3. Compute $L_q$, $W_q$, or $P_w$ for $c = 1, 2, 3, \ldots$ until the target is met.
4. The smallest $c$ satisfying the target is your answer.

Since the formulas involve factorials and sums, this is typically done computationally or with Erlang C tables.

Cost analysis and optimization

A common formulation balances two costs:

• Server cost: $c \cdot C_s$ per unit time (wages, equipment).
• Waiting cost: $L \cdot C_w$ per unit time (customer dissatisfaction, lost productivity).

The total cost $TC = c \cdot C_s + L \cdot C_w$ is evaluated for different values of $c$, and you pick the $c$ that minimizes it. Because $L$ decreases with $c$ but server cost increases, there's usually a clear optimum.

Quality of service requirements

In practice, systems are designed around service level agreements (SLAs). Common targets include:

• A specified percentage of customers served within a target time (e.g., 80% of calls answered within 20 seconds).
• Maximum acceptable probability of waiting.
• Maximum acceptable average wait.

The M/M/c model provides the formulas to check whether a given configuration meets these targets.

Capacity planning considerations

Arrival rates fluctuate over time (think of a call center with morning peaks). Capacity planning involves:

• Forecasting demand at different times of day or seasons.
• Sizing the system for peak loads or using time-varying staffing.
• Building in headroom so that small demand increases don't push the system past $\rho < 1$.

M/M/1 vs M/M/c queues

Differences in system behavior

The fundamental difference is the number of servers. In M/M/1, a single server handles everything. In M/M/c, $c$ servers share the load from one queue. This pooling effect is powerful: combining resources into a shared pool is more efficient than running separate single-server queues.

For example, two separate M/M/1 queues each with $\lambda = 4$ and $\mu = 5$ ($\rho = 0.8$ each) will have $L = 4$ per queue, so $L_{total} = 8$. A single M/M/2 queue with $\lambda = 8$ and $\mu = 5$ has $\rho = 0.8$ but $L$ will be significantly less than 8 due to the pooling effect.

Performance comparison

For the same total service capacity ($c\mu$ equal in both cases):

• M/M/c queues have shorter expected queue lengths ($L_q$).
• M/M/c queues have shorter expected waiting times ($W_q$).
• The probability of waiting ($P_w$) is lower in M/M/c.
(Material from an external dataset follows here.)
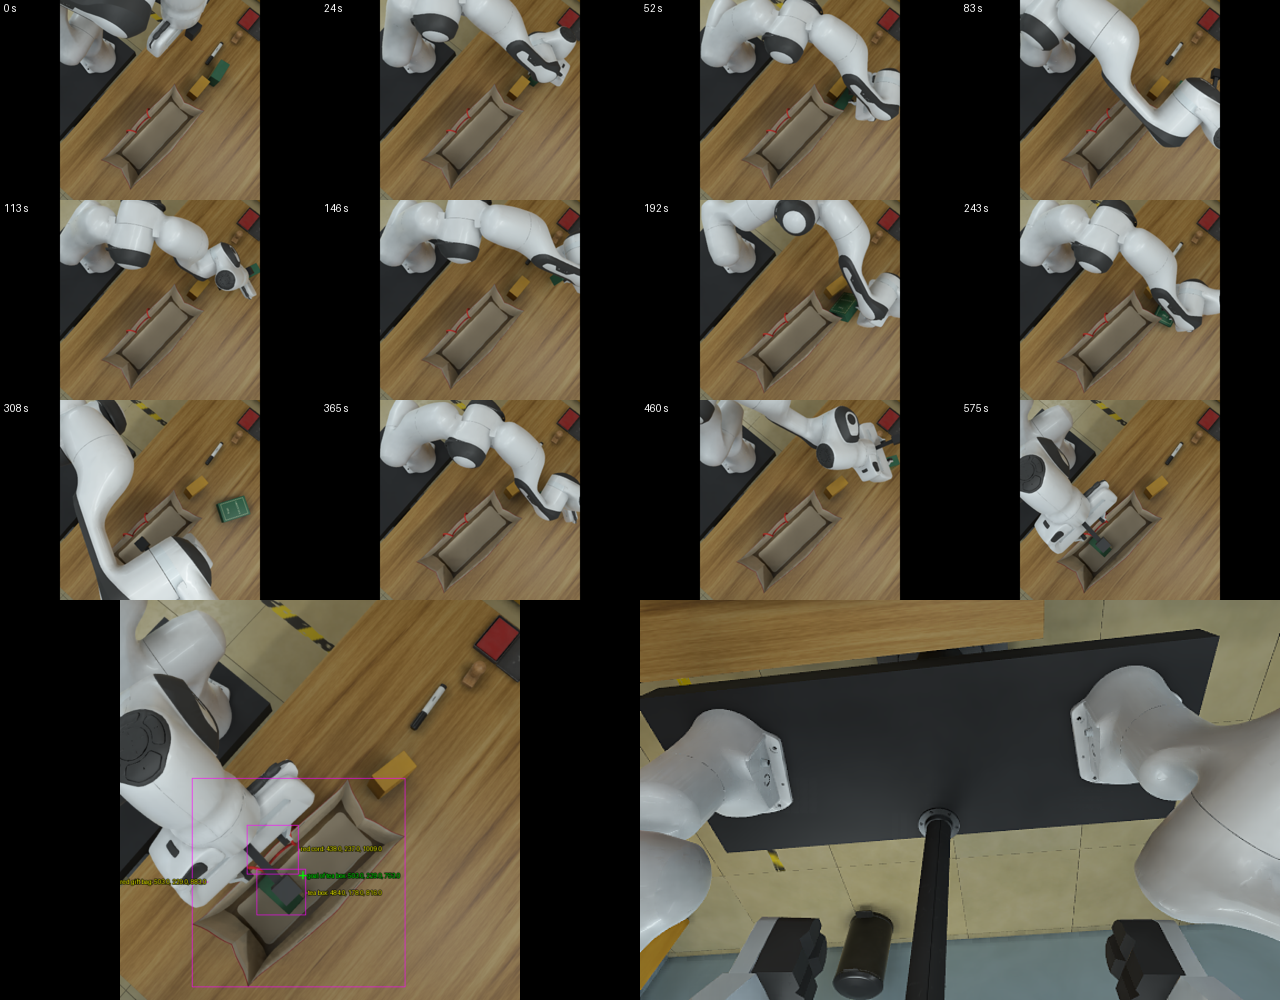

The advantage of pooling grows as utilization increases. At low $\rho$, the difference is small. At high $\rho$, pooling makes a dramatic difference.

Suitability for different applications

• M/M/1 fits systems with a single resource: a single checkout lane, a single-processor system, a single communication link.
• M/M/c fits systems with parallel resources: a bank with multiple tellers, a hospital emergency department, a multi-core server.

Transitioning from M/M/1 to M/M/c

When demand grows beyond what one server can handle ($\rho$ approaching 1), adding servers is the natural response. The decision should be based on:

• Current performance metrics and how close $\rho$ is to 1.
• Projected demand growth.
• The cost of additional servers versus the cost of degraded service.

Adding even one server (going from M/M/1 to M/M/2) can produce a large improvement in waiting times when the system is heavily loaded.